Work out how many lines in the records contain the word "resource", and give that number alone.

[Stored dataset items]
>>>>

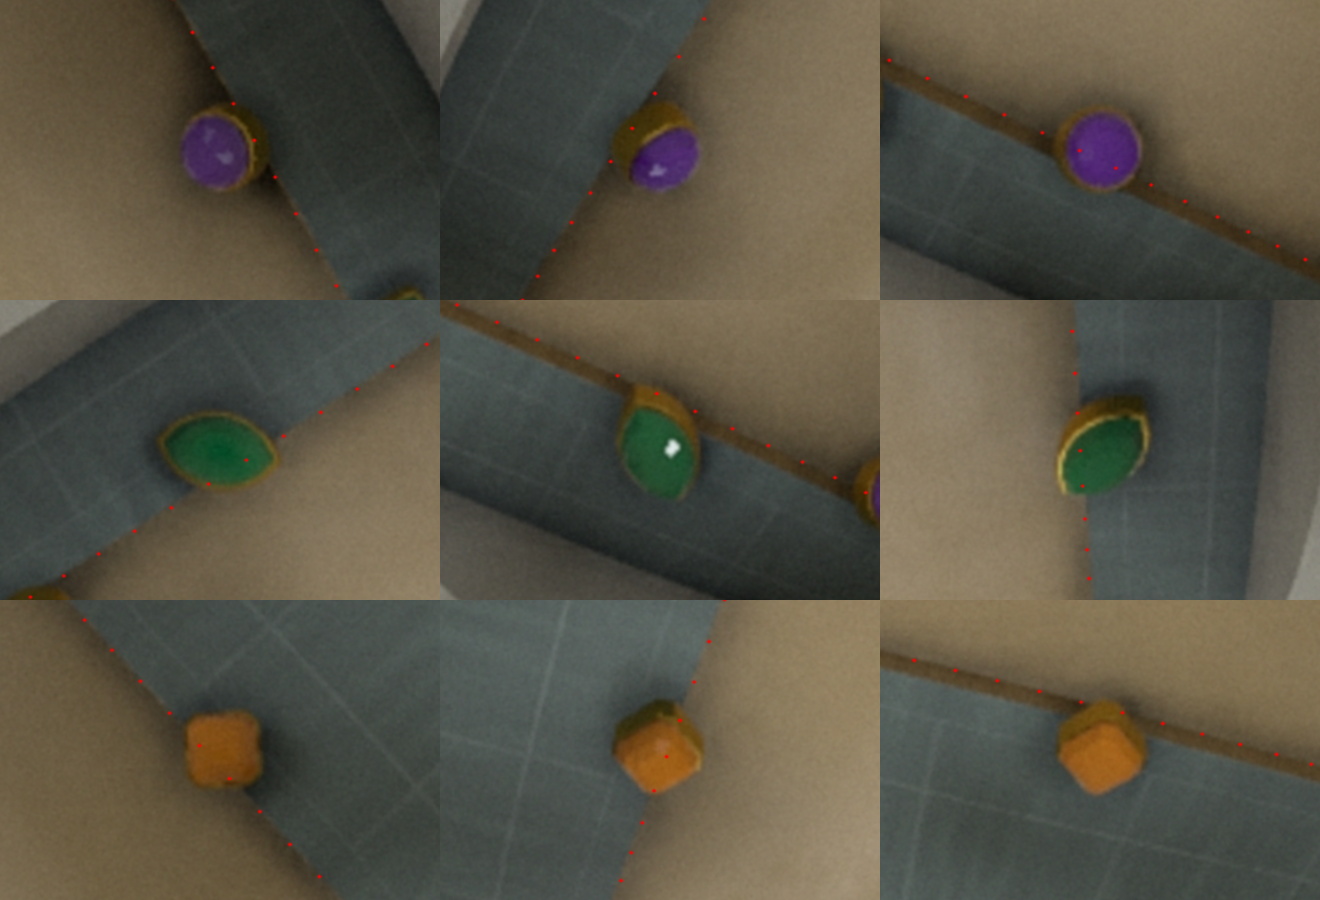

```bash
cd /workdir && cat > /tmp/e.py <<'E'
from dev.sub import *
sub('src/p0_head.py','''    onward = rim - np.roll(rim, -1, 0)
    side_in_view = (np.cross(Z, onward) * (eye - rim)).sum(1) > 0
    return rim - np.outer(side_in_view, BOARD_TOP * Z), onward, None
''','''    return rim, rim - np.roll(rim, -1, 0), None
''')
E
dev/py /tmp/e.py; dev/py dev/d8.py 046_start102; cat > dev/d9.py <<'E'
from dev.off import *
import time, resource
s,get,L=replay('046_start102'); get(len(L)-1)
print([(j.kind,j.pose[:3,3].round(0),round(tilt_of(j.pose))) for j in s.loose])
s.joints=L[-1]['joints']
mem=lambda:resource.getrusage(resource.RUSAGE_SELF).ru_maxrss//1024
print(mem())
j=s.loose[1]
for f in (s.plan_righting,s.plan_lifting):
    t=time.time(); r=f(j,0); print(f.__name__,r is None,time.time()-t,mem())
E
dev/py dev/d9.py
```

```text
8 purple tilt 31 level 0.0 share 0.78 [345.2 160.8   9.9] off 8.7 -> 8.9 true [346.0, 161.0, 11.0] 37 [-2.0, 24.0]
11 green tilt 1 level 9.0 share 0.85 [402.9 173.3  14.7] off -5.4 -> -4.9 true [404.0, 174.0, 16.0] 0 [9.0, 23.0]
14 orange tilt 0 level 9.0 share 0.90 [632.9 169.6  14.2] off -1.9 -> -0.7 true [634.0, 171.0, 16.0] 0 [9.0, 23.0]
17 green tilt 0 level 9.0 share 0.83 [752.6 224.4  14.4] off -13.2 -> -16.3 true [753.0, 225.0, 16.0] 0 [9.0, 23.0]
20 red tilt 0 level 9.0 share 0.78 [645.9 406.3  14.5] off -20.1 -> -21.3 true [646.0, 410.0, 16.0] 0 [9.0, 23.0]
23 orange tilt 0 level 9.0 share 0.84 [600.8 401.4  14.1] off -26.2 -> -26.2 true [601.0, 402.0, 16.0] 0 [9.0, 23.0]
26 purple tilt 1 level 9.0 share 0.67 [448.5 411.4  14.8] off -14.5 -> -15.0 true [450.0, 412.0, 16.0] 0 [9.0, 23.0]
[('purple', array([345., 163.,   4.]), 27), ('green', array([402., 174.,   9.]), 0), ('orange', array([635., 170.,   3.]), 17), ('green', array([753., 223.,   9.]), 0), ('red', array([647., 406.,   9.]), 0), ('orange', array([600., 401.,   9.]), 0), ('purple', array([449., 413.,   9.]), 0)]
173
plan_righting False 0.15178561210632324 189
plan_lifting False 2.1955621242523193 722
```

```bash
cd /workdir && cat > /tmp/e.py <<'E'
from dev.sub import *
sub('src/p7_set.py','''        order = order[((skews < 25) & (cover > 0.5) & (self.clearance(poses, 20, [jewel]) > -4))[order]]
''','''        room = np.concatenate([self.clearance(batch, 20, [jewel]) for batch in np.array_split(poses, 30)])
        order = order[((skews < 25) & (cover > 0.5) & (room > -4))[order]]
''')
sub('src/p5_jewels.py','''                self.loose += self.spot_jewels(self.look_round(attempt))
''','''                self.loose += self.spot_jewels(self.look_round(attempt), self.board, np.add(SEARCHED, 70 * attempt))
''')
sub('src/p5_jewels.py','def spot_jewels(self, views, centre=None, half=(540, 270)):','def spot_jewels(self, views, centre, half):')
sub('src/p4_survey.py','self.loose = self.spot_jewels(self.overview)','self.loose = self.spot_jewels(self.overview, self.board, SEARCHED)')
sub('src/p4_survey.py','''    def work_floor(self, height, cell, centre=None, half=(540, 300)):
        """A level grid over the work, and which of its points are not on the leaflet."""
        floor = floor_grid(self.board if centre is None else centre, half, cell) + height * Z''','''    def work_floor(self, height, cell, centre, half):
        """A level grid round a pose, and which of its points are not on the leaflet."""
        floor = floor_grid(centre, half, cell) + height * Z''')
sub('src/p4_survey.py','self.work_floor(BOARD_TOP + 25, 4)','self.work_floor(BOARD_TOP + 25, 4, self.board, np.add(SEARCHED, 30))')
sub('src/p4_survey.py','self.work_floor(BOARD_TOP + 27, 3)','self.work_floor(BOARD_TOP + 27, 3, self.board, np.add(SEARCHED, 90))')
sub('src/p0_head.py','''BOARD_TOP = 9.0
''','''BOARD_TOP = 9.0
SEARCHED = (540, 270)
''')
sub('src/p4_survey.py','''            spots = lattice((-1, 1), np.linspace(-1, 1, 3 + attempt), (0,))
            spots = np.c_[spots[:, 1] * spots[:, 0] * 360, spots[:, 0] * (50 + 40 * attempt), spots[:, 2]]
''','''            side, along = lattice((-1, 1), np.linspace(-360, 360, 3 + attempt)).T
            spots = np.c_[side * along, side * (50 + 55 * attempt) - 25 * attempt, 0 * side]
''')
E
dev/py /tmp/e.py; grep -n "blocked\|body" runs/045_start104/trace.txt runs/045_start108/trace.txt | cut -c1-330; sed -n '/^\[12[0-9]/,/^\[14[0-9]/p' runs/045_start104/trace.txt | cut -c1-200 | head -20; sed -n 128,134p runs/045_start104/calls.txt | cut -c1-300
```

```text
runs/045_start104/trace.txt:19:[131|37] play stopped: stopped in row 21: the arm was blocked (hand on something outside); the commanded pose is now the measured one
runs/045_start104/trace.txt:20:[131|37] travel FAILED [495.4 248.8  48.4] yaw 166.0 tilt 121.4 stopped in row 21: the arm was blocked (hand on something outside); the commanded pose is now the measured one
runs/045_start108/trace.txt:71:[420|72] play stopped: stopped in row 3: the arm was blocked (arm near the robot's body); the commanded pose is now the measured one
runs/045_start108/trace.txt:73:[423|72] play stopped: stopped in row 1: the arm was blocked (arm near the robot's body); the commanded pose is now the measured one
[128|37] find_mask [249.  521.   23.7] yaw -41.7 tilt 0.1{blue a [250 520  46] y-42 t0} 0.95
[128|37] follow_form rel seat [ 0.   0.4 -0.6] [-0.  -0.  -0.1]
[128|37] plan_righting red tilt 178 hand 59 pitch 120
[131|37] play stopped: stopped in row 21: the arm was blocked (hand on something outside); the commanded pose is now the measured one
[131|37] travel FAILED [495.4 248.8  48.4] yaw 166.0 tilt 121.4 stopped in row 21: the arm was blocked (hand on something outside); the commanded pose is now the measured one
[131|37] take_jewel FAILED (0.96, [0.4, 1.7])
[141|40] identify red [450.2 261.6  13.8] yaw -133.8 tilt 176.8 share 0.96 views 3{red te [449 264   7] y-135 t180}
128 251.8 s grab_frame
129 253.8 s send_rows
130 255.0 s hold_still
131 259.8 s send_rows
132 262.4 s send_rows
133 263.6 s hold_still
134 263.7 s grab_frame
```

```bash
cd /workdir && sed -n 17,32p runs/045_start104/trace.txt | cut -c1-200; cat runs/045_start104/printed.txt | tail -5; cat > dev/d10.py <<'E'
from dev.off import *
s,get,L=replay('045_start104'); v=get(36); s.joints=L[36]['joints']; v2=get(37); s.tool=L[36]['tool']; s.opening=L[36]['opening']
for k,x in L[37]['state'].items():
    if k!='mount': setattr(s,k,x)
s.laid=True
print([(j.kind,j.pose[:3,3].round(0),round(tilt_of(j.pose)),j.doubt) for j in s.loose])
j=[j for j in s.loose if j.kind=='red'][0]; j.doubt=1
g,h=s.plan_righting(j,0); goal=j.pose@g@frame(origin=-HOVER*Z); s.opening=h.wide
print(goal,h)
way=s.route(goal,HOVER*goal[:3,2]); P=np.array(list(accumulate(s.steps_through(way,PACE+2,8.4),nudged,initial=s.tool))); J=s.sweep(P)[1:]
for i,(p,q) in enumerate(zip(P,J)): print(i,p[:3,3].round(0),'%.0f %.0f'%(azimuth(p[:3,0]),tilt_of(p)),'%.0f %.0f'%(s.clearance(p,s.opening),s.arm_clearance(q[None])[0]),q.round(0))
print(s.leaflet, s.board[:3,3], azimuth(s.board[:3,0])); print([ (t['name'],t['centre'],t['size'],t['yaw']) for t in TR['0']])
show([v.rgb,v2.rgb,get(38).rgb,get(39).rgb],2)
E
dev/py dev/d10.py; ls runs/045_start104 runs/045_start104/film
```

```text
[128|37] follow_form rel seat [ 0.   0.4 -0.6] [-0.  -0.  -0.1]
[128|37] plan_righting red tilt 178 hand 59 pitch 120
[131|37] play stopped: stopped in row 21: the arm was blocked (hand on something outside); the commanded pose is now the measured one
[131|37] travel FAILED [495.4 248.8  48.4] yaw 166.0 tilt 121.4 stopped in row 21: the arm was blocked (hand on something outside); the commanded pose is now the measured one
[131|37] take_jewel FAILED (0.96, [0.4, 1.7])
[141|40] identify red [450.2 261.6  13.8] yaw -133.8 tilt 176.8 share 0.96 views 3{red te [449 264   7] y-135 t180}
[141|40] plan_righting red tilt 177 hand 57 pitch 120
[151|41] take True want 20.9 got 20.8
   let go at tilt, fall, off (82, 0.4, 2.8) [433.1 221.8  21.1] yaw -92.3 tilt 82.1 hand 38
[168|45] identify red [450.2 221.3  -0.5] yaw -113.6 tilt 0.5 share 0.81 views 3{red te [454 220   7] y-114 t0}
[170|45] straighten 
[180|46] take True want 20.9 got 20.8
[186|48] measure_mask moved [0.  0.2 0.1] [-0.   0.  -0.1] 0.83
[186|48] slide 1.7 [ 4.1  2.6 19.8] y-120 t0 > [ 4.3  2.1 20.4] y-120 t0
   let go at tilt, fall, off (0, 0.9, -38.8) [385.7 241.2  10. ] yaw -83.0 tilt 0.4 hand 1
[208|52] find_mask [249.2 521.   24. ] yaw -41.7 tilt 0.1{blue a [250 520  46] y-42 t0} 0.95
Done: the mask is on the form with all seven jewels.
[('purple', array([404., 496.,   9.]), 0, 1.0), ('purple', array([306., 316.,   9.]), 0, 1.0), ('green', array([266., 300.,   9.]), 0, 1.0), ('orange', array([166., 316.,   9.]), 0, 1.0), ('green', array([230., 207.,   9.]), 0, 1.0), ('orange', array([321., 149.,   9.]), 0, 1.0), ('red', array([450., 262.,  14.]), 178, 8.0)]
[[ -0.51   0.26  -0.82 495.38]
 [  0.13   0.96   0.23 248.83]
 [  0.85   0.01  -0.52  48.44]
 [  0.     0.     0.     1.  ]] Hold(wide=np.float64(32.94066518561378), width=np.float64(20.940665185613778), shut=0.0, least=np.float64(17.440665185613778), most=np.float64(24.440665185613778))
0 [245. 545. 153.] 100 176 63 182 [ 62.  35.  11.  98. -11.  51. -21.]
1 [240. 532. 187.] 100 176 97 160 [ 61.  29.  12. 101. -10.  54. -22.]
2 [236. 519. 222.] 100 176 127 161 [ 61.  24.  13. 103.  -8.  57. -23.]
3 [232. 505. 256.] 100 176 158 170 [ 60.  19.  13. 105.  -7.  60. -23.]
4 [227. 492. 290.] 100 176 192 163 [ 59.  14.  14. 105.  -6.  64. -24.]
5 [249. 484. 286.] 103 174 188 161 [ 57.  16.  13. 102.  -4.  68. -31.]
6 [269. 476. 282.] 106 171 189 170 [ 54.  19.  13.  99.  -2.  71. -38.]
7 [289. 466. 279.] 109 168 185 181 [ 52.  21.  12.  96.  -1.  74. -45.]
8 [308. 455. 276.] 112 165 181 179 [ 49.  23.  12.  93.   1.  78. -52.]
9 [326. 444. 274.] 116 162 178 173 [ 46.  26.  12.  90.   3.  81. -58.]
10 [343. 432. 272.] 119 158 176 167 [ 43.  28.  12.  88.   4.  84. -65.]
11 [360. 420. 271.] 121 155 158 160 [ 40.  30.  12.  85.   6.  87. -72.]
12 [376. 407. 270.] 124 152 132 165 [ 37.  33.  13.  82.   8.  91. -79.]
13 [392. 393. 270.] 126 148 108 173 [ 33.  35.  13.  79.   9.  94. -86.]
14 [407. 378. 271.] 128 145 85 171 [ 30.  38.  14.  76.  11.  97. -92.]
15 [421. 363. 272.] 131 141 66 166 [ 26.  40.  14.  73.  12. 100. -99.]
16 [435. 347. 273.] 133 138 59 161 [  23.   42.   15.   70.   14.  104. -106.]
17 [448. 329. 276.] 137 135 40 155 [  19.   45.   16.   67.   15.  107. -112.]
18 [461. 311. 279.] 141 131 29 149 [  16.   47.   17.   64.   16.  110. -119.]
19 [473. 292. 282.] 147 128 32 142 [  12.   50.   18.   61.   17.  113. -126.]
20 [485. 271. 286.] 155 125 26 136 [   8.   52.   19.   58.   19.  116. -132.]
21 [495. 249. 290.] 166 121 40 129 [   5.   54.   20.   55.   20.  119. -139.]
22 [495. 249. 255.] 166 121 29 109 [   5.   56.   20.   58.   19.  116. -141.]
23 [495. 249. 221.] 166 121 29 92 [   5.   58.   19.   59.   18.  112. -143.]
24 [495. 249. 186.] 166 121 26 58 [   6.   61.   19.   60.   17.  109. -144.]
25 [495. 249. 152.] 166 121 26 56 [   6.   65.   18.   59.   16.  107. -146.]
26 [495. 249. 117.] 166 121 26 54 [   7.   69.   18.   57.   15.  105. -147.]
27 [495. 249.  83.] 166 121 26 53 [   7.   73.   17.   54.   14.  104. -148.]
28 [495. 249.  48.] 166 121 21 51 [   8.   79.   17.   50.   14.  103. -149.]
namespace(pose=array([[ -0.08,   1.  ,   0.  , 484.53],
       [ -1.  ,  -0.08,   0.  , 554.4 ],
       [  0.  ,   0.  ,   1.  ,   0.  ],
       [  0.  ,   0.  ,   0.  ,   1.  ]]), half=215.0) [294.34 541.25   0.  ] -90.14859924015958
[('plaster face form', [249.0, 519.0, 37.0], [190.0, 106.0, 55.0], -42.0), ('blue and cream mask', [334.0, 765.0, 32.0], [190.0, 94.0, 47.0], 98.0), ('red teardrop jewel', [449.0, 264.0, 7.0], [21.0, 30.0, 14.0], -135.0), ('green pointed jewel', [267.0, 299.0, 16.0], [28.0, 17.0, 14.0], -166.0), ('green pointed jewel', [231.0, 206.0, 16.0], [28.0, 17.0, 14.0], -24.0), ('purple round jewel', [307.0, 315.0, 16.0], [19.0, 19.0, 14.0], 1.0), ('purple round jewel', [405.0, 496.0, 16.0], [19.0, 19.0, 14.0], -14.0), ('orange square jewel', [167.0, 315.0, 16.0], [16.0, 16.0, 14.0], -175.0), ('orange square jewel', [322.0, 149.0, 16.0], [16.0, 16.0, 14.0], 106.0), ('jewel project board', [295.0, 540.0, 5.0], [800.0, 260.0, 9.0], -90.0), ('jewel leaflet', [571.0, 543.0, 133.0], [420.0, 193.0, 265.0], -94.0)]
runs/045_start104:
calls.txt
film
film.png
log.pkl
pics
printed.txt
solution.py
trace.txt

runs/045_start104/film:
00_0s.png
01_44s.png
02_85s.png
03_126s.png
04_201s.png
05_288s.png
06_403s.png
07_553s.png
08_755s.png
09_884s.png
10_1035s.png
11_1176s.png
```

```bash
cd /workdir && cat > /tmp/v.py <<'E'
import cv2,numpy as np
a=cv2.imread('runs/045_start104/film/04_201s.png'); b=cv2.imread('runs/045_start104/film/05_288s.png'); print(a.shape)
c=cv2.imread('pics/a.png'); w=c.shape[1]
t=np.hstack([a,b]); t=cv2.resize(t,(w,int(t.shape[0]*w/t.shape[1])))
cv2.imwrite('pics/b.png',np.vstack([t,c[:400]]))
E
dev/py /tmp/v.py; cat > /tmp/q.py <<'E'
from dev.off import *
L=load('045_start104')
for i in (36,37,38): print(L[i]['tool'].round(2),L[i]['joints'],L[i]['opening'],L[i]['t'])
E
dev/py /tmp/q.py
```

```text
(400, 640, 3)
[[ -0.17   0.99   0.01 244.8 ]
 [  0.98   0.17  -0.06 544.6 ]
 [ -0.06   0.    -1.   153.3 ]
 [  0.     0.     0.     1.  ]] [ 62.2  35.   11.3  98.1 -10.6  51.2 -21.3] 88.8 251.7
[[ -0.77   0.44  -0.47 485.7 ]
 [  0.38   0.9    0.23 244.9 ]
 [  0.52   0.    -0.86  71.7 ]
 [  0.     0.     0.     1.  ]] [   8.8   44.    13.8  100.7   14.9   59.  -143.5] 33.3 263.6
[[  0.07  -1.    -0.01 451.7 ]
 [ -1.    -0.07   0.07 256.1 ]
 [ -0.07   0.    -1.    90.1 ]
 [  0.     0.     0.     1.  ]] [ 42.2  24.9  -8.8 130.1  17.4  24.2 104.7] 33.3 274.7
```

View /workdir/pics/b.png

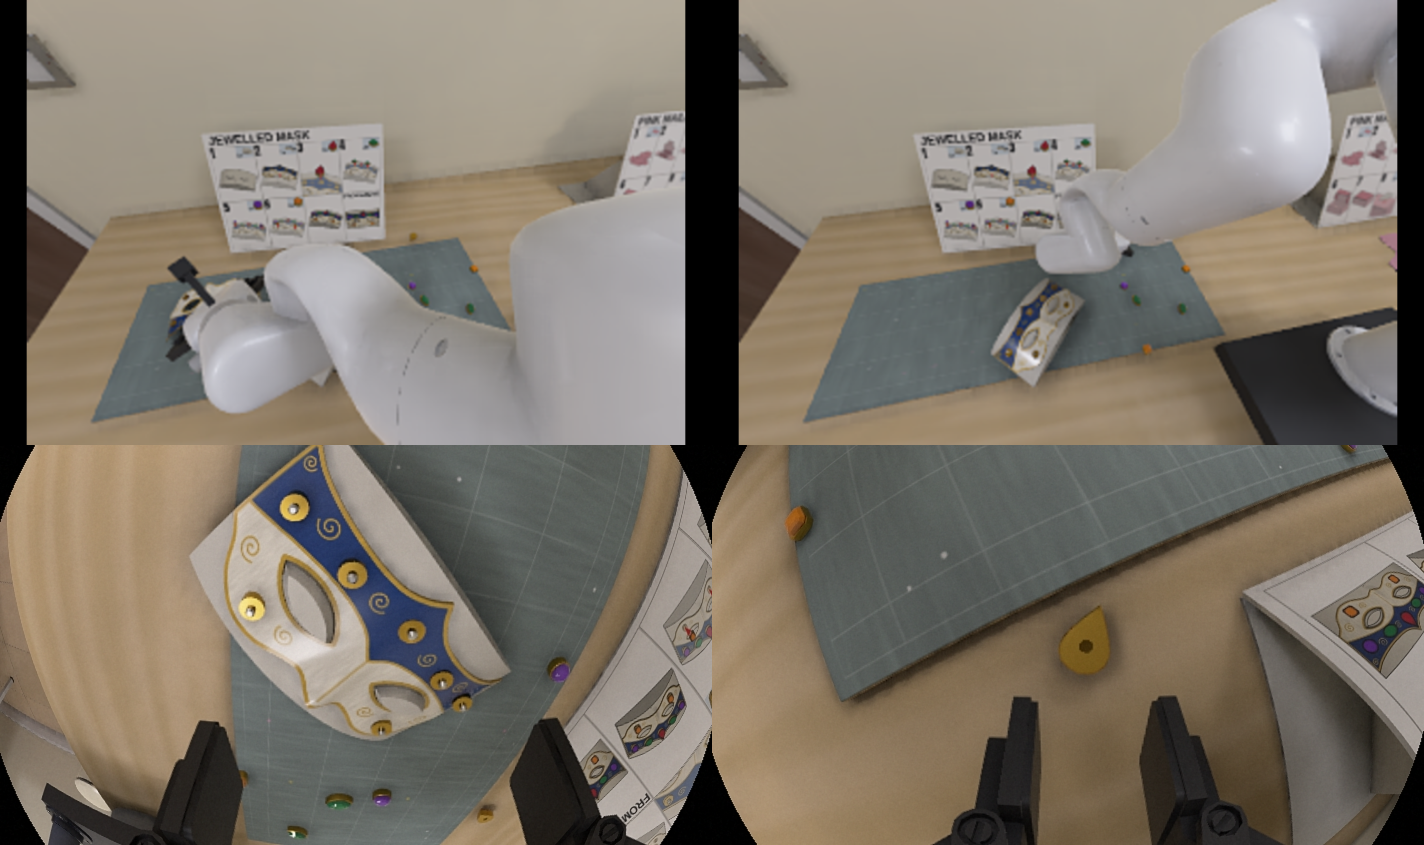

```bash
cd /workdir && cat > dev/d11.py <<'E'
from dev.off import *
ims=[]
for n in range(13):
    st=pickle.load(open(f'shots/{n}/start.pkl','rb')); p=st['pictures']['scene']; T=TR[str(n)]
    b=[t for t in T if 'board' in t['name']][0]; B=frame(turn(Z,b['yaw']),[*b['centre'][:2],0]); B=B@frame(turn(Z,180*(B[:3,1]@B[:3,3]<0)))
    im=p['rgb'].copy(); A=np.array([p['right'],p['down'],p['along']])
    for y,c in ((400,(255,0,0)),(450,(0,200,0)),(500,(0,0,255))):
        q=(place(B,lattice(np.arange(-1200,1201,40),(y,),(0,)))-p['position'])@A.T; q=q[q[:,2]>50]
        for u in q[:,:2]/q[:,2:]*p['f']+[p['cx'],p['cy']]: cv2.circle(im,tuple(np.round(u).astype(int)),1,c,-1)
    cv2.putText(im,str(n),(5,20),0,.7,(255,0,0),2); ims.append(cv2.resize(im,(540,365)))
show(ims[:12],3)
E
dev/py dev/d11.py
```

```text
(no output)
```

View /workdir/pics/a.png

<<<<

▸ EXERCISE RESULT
2